Any investment statements and original documents such as CDs, stock certificates, annuities, investment account agreements, and a list of assets
Copy of tax returns for last three or four years
Copy of any documentation being gathered for the current year’s taxes
4. Keep a folder of current investments and balances. This folder is more dynamic in that it changes often. Each time I get a new balance for a bank or investment account, I update the folder. The folder includes account location, balance, number and beneficiary. It is a great tool when you need to access money or provide a financial statement for a loan. I update the folder every month or two. My family knows where I keep this folder.
5. Tax notebook. As tax related expenses come up through the year, I log them in my notebook and file the receipt in the appropriate envelope. Read here for more information on how to make your tax preparation easy. If you die, your survivors will be preparing your tax return, so they need to know where you keep this.
6. After my sister and I had cleared out all our mother’s books following her passing, a neighbor told us she liked to hide her mad-money in books. We never knew. I have also heard a couple of folks mention that their mothers kept their mad-money in sewing patterns. Make sure your family knows where you keep your mad-money. You would hate for it to be thrown away or sold at a garage sale.
7. A colleague told me a story of buying a sewing machine at a garage sale and finding a diamond ring in a drawer. If you have hidden important things around your house, tell your family, or make a list and put it in your important papers notebook. If you have valuable things that you are not sure your family would know are valuable, tell them and write it down and put it in the important papers notebook. If you have family heirlooms, tell your family and write it down and put it in the important papers notebook.
Additionally, I keep a home notebook. It details how everything works, stores owner’s manuals and any warranty or guarantee information.

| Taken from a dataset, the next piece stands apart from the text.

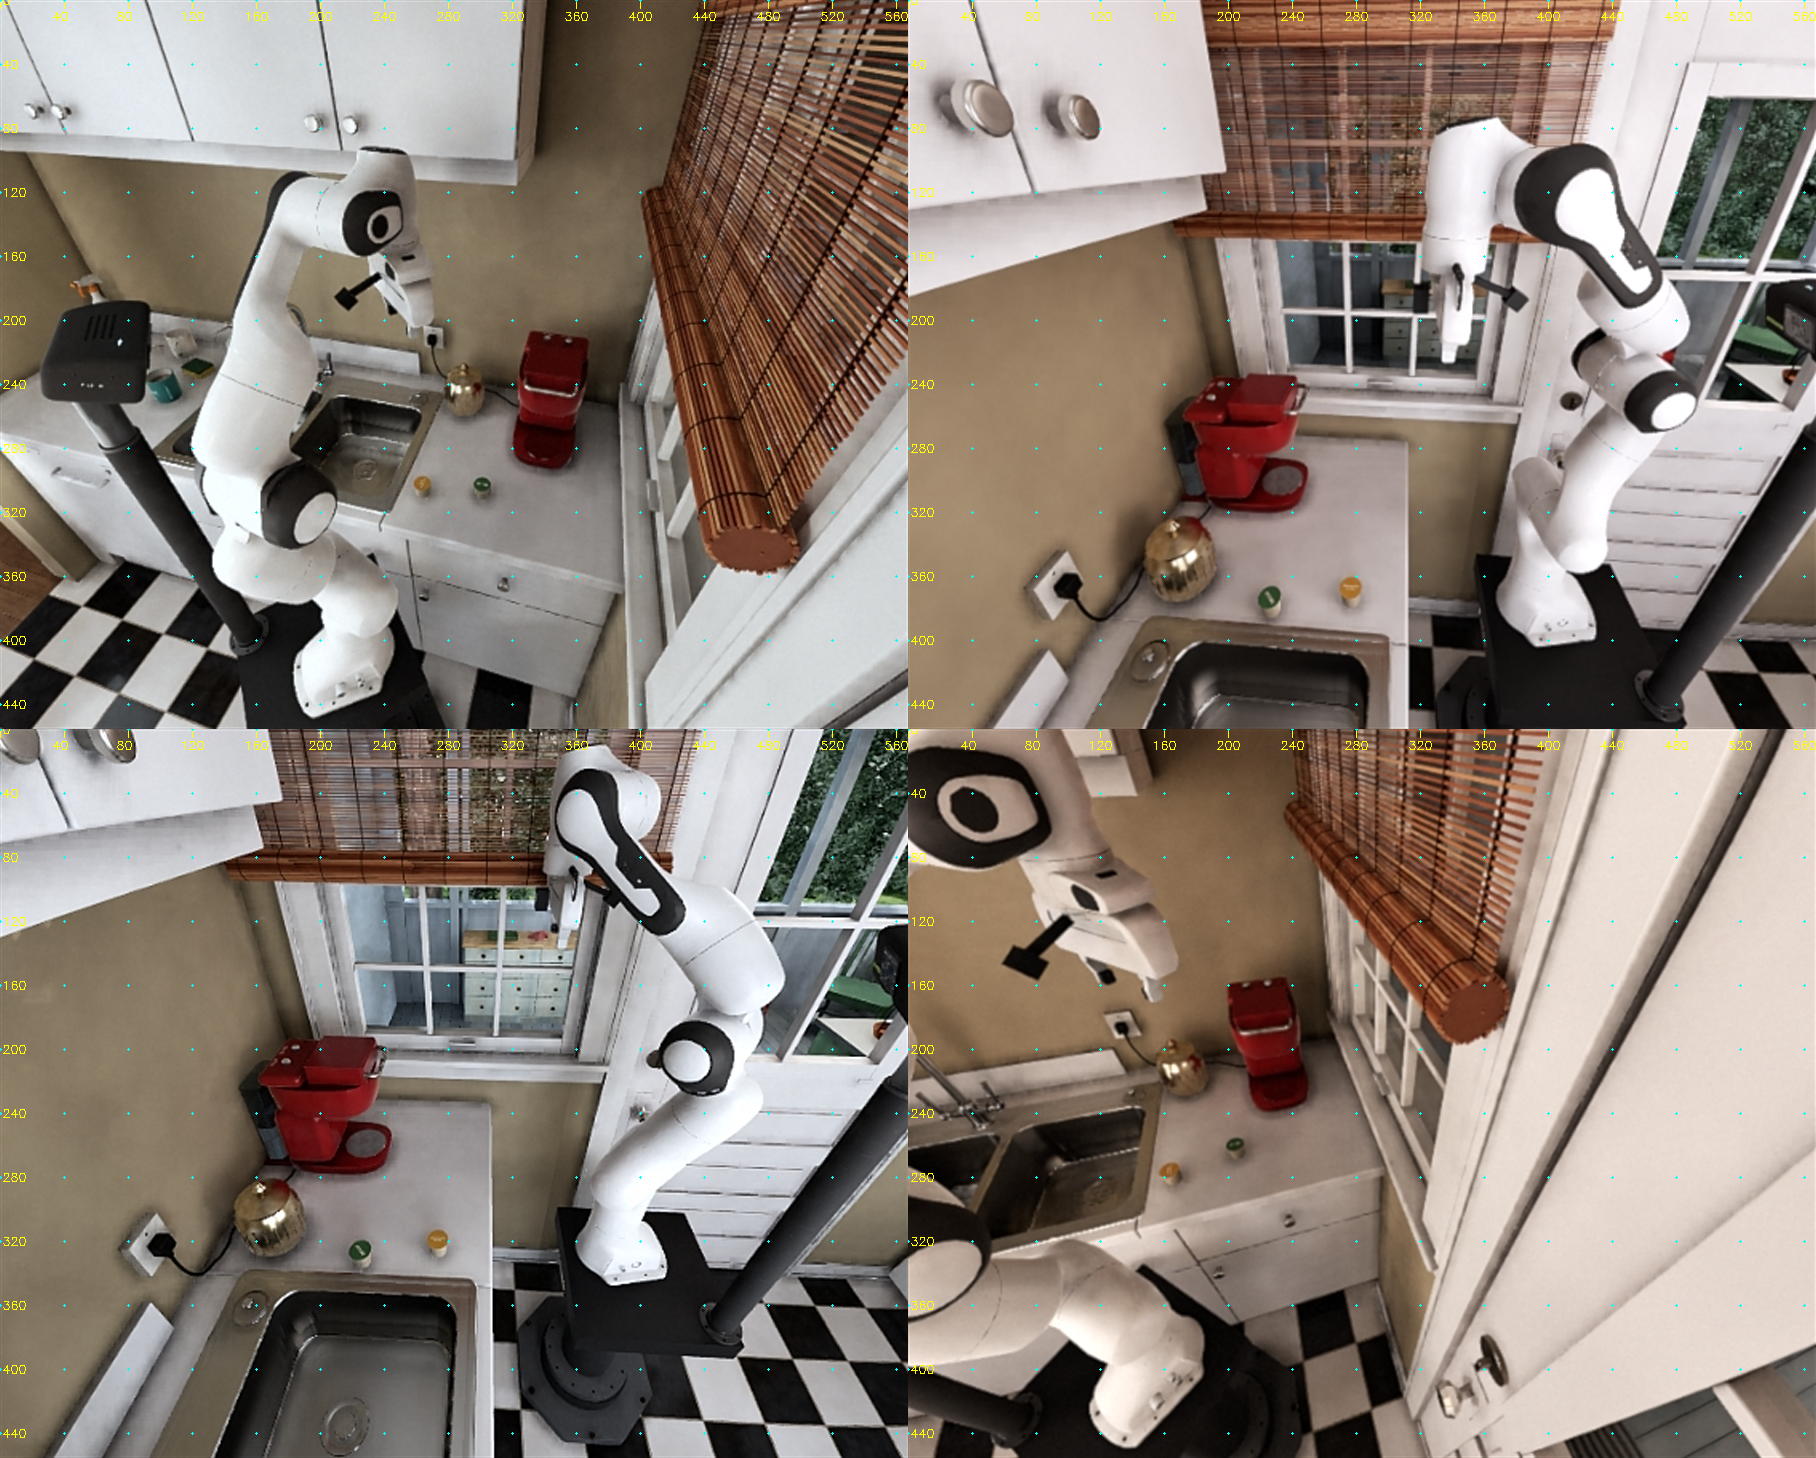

It is not as vital and important to your survivors when you die, but it would help them be able to complete any seller’s disclosure regarding age of roof, age of air conditioner, etc.
This system or a system you design, will take a bit of time to accumulate and document, but once it is up and running, it won’t take much to maintain. However, it will be useful for you and your family in the future. A system such as this will help them hang on to the money you accumulated during your lifetime. Please don’t put it off!
Bonus Information: If you have a safe deposit box at a bank, make sure someone other than yourself can access it in the event of your illness or death. Often access to safety deposit boxes are frozen when a person passes away until a court allows entry. If someone else is on the signature card, that person would still be allowed access.
Please note: I am not an attorney or estate planner. Please seek the advice of a professional for legal documents and estate planning. I am just sharing information that has worked for me.